Mientras tanto, médicos de Guerrero se coordinaban con especialistas en la Ciudad de México para trasladarlo. La primera cirugía se programó para reconstruir su paladar; los huesos y los colgajos serían tomados de su propio cuerpo, de su pierna izquierda. Después vendrían otras cirugías e injertos para formar de nuevo sus labios.

“Todo parecía una pesadilla”. Durante meses Édgar tuvo que comunicarse en el hospital, con su familia, a través de un pizarrón blanco. En la actualidad sólo puede alimentarse con dieta blanda, porque carece de los dientes de la parte de arriba de su boca. Está por ingresar a una tercera cirugía, donde le colocarán hueso, implantes y placas para que recupere los dientes superiores. En la entrevista con EL UNIVERSAL se mantiene con un tapabocas.

“Es algo muy difícil, no sé en qué condiciones estén mis 43 compañeros desaparecidos…, pero para ellos ha de ser aterrador, para sus padres esto continúa siendo una pesadilla. A mis compañeros se los llevaron los policías que pertenecen al gobierno, el gobierno siempre ha estado ocultando información. Si lo hace es porque tiene algo que ver con eso; no sé qué haya pasado con ellos, pero hay que resistir, seguir en la lucha y tener la esperanza de que los 43 compañeros aparezcan con bien”.

“En cuanto a mí, doy gracias por estar vivo; aunque continúo molesto conmigo, porque antes de ir a Iguala aquella noche a rescatar a nuestros compañeros, uno de ellos me advirtió que no fuera, que podría ser peligroso y yo no lo escuché. Debí haberle hecho caso. Es un descontento hacia mí mismo”, relata.

Después de lo ocurrido, Édgar decidió darse de baja en la Escuela Normal Rural Raúl Isidro Burgos, le pidió a su padre don Nicolás —también maestro en Guerrero— que lo hiciera por él; pero sus compañeros viajaron a México para pedirle a cambio que no desistiera. Esperaban recibirse junto con él.

Fue así como alumnos, directivos y profesores lo apoyaron durante los exámenes y tareas vía internet y correo electrónico durante dos años para que Édgar lograra continuar hasta concluir el ciclo escolar 2015-2016, junto a 91 compañeros de su generación. Hoy Édgar Andrés Vargas es licenciado en Educación Primaria y su generación lleva su nombre.
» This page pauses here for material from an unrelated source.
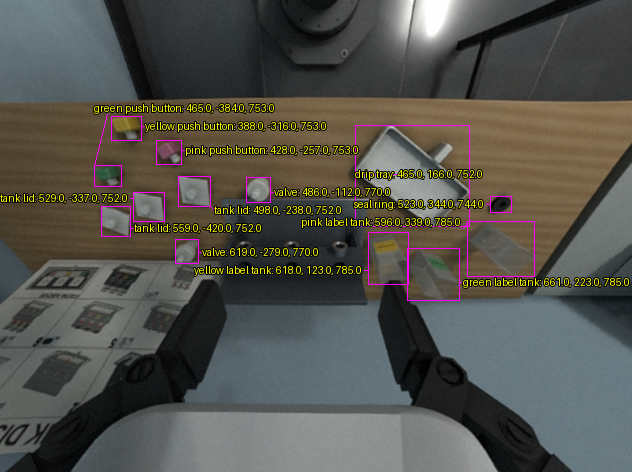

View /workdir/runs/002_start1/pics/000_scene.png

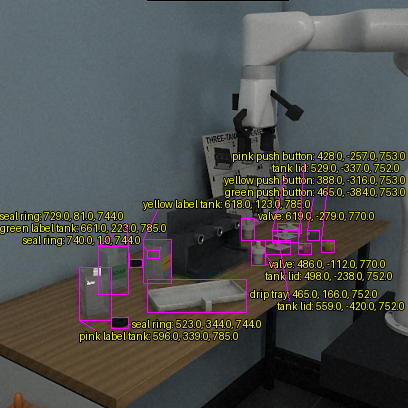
Para sus prácticas dio clases en la Ciudad de México en la “Escuela 18 de marzo”, y hoy vive junto a sus padres y tres de sus hermanos, mientras espera su próxima cirugía.

Habitan un departamento y tienen una despensa de 11 mil pesos mensuales, ambos otorgados a través de la Secretaría de Gobernación. Los materiales odontológicos para los implantes de Édgar son costeados por la Comisión Ejecutiva de Atención a Víctimas (CEAV).

“Supe de qué estaba hecho, ya que resistí mucho dolor. Reconozco la fortaleza de mis padres, el apoyo de mis hermanos. No me importa el físico, quiero recobrar mi vida de antes, trabajar, seguir estudiando (…) continuar”, expresa Edgar Andrés antes de despedirse, quien en su brazo izquierdo lleva las cicatrices de sus injertos y en su playera la leyenda: “Porque la indignación no se apaga. Ayotzinapa, por los 43”.